Beyond Bioethics 101: Where Theology Gets Personal And Pastoral -- By: Stephen P. Greggo

Journal: Journal of the Evangelical Theological Society
Volume: JETS 53:2 (Jun 2010)
Article: Beyond Bioethics 101: Where Theology Gets Personal And Pastoral
Author: Stephen P. Greggo


Beyond Bioethics 101: Where Theology Gets Personal And Pastoral

Stephen P. Greggo

Lucas Tillett

Stephen P. Greggo is professor of mental health counseling at Trinity Evangelical Divinity School, 2065 Half Day Road, Deerfield, IL 60015 and Director of Professional Practice at Christian Counseling Associates in Delmar, NY. Lucas Tillett provided useful insights and editorial support for this paper. He has served as Dr. Greggo’s teaching assistant for two years.

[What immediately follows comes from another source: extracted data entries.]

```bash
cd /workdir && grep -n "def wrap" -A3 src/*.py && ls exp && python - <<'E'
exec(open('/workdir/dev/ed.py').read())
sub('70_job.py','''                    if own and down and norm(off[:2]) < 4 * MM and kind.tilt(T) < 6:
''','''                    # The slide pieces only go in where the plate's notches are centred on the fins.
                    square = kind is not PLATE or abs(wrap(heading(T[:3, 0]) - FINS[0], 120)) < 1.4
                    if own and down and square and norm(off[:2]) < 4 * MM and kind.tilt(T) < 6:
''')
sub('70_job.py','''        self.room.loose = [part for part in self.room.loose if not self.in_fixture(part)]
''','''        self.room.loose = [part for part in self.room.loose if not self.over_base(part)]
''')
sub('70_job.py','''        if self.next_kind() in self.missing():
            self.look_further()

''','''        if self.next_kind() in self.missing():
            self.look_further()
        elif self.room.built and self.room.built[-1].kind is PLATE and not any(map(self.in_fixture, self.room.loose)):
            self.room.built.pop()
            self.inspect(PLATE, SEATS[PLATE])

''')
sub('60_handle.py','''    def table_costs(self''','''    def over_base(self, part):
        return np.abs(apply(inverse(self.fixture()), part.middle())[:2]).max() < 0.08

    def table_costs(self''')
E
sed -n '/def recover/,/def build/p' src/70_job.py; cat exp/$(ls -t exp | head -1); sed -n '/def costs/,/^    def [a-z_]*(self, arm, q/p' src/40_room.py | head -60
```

I. Counseling, Bioethics, And A Ministry Of Theology

The crucial challenge for those who educate seminarians to enter people-helping ministries is to cultivate a worldview that adequately addresses the expanding scope of pastoral care and maintains a high standard of quality service for saints and seekers.1 Will those trained to offer personalized Christian nurture, correction, and comfort develop sufficient theological fluency to address the complexity of today’s medical dilemmas?2 Elective abortion or active euthanasia might readily be identified as moral violations against human beings created imago Dei. Beyond these, rapid development in biotechnology has brought numerous moral decisions into the lives of ordinary people.3 Infertility treatment, eugenics, end of life determinations, human enhancements, and extensive application of psychotropic medications are not broad political or social issues. These are routine matters related to patient choice in contemporary healthcare.4 Pastoral counselors may be equipped to expound on professional ethics related to principles of autonomy, beneficence, nonmaleficence, and justice. Will they advance kingdom ethics by aiding Christ-followers to discern moral right and wrong within the dazzling density of contemporary health care that lies beyond “bioethics 101?”5 Those wrestling

with decisions on the edge of Christian morality require greater engagement in pastoral conversation than the traditional, courteous hospital bedside prayer.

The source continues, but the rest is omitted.